Greve dos jornalistas, finalmente. Nos mais de vinte anos desde que terminei o curso de jornalismo não houve uma única greve do sector em Portugal. De facto, não havia greve de jornalistas há cerca de 40 anos. Numa profissão com condições tão precárias, já vem tarde. Com a ascensão dos spin dictators, o ataque a whistleblowers e figuras como Assange e a jornalistas como Jamal Khashoggi, nunca foi tão importante como agora haver jornalismo independente e redações com alguma resiliência em relação às pressões económicas e políticas. Têm a minha solidariedade. Não podemos ficar entregues ao fake e ao spin e os jornalistas têm de ser devidamente recompensados e a sua actividade dignificada.

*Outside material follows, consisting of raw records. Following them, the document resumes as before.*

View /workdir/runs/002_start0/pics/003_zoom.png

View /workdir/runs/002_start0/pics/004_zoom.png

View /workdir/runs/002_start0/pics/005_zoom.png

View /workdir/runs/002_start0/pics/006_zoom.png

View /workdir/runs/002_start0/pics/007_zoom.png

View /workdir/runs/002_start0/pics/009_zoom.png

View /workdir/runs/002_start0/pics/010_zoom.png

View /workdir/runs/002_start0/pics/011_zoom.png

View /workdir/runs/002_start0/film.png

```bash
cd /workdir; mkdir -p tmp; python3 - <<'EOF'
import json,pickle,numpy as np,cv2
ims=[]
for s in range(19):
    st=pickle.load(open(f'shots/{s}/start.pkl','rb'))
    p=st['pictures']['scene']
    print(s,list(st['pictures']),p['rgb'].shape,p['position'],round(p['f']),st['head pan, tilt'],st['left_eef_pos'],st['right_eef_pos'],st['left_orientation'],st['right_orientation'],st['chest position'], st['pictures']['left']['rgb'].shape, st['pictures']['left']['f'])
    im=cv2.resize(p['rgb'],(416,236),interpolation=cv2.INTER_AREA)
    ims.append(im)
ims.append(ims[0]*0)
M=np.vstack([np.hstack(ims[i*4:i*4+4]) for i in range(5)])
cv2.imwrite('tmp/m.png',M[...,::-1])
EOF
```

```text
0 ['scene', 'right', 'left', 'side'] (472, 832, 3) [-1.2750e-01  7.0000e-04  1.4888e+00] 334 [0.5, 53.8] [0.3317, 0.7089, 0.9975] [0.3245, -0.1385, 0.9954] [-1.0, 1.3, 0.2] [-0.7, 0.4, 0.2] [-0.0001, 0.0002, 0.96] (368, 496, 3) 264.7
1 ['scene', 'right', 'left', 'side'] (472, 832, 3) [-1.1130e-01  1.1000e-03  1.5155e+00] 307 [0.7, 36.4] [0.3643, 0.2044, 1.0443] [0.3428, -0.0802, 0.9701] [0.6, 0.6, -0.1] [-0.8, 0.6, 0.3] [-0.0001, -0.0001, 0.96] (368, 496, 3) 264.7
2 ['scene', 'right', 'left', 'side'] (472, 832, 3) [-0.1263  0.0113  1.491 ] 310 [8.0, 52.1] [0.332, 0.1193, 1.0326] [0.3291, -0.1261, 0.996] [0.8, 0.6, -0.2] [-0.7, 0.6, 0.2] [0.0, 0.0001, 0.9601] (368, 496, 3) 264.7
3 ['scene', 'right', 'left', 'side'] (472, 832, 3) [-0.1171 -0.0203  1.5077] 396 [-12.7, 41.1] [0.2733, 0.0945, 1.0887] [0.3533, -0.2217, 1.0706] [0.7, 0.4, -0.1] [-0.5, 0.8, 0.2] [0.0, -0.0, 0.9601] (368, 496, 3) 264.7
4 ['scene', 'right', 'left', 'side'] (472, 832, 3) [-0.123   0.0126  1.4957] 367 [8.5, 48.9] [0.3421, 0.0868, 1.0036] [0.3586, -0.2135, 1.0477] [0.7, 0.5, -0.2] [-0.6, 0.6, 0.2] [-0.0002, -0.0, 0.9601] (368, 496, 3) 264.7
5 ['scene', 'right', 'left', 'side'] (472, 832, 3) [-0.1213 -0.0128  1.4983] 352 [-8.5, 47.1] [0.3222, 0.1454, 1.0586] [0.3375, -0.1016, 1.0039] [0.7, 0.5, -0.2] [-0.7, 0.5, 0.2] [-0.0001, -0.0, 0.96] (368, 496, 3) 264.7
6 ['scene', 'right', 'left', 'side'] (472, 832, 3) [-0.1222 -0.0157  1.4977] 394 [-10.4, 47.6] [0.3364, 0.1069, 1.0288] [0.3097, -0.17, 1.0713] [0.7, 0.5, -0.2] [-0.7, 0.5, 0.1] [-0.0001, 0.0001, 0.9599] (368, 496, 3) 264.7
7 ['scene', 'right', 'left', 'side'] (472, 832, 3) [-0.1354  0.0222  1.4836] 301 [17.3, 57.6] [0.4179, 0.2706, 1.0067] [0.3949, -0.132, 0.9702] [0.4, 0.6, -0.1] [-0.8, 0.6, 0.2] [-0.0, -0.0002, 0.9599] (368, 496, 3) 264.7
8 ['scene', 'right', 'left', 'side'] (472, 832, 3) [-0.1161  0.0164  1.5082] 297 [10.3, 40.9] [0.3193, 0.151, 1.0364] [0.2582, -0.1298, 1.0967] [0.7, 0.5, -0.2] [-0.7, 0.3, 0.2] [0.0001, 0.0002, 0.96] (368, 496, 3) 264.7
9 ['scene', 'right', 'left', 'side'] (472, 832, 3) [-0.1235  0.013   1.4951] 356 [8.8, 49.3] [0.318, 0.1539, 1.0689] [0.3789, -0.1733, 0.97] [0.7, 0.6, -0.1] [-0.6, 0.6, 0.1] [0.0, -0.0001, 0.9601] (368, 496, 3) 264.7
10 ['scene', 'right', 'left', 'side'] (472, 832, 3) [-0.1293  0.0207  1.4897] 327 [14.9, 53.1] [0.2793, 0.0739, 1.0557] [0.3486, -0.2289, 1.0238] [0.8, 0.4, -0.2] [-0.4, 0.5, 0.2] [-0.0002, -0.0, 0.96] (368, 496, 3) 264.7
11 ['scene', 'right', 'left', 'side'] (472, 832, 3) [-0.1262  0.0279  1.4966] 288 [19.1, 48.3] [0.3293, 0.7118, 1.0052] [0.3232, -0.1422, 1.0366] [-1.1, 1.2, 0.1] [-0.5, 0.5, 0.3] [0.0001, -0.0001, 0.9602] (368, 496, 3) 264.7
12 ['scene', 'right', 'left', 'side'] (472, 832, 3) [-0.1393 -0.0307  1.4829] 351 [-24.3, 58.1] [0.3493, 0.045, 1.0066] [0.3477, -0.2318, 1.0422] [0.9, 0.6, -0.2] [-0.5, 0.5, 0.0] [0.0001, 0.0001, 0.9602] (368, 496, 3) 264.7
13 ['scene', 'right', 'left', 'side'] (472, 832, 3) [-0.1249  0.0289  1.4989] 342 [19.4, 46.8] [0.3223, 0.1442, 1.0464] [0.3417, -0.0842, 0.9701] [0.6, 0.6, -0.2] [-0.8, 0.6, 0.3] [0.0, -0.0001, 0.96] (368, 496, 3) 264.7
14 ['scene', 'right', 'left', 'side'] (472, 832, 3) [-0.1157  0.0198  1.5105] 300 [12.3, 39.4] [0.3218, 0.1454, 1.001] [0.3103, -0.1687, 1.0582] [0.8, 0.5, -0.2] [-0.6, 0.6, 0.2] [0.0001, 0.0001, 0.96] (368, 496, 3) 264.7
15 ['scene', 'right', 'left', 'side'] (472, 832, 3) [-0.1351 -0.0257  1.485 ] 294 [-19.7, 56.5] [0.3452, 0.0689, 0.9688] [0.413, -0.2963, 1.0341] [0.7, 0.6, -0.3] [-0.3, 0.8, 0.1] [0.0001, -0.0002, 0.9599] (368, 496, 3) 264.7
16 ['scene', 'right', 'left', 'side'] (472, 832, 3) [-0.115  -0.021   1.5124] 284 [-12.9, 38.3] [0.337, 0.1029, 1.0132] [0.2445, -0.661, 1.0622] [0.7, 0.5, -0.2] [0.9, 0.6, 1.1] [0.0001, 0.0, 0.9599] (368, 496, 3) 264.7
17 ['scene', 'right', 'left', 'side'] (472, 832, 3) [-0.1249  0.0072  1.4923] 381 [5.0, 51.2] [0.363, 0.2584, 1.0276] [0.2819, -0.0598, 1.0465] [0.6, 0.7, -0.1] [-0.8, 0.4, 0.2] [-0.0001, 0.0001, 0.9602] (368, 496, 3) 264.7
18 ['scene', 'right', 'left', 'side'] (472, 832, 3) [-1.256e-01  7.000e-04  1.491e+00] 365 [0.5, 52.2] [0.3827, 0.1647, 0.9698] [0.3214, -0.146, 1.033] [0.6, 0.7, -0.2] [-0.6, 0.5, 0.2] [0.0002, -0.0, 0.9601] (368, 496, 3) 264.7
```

#001628 – 19 de Fevereiro de 2024

Mais intrigante do que a origem das palavras é a história de como muda o seu significado. Ao traduzir um trecho, vou procurar sinónimos de deferência, palavra precisa mas feia. Deparo-me com condescendência e apercebo-me que significa também, segundo Priberam, “Flexibilidade de carácter que se acomoda ao gosto e vontade doutros”. Condescender, imagino, será o que um servo, um criado, um subalterno faria em relação aos desejos e ordens de um superior. Talvez a filigrana do discurso, necessária para acudir ao engolir de sapos e à adequação a caprichos irrazoáveis, tenha criado um tom que ainda hoje reconhecemos como sarcástico. Algo semelhante aconteceu com a expressão LOL, ocorre-me. LOL, inicialmente abreviação de “laughing out loud” era usado para expressar riso por escrito. O que significa que poderíamos escrevê-lo sem rir. Dito, como agora, de viva voz, sem riso, é imediatamente sarcástico. Ou, mais precisamente, condescendente.

#001627 – 18 de Fevereiro de 2024

Estou 25 dias atrasados em relação à realidade do calendário. Datar é confundir. É talvez o facto mais revelador em todo este diário online.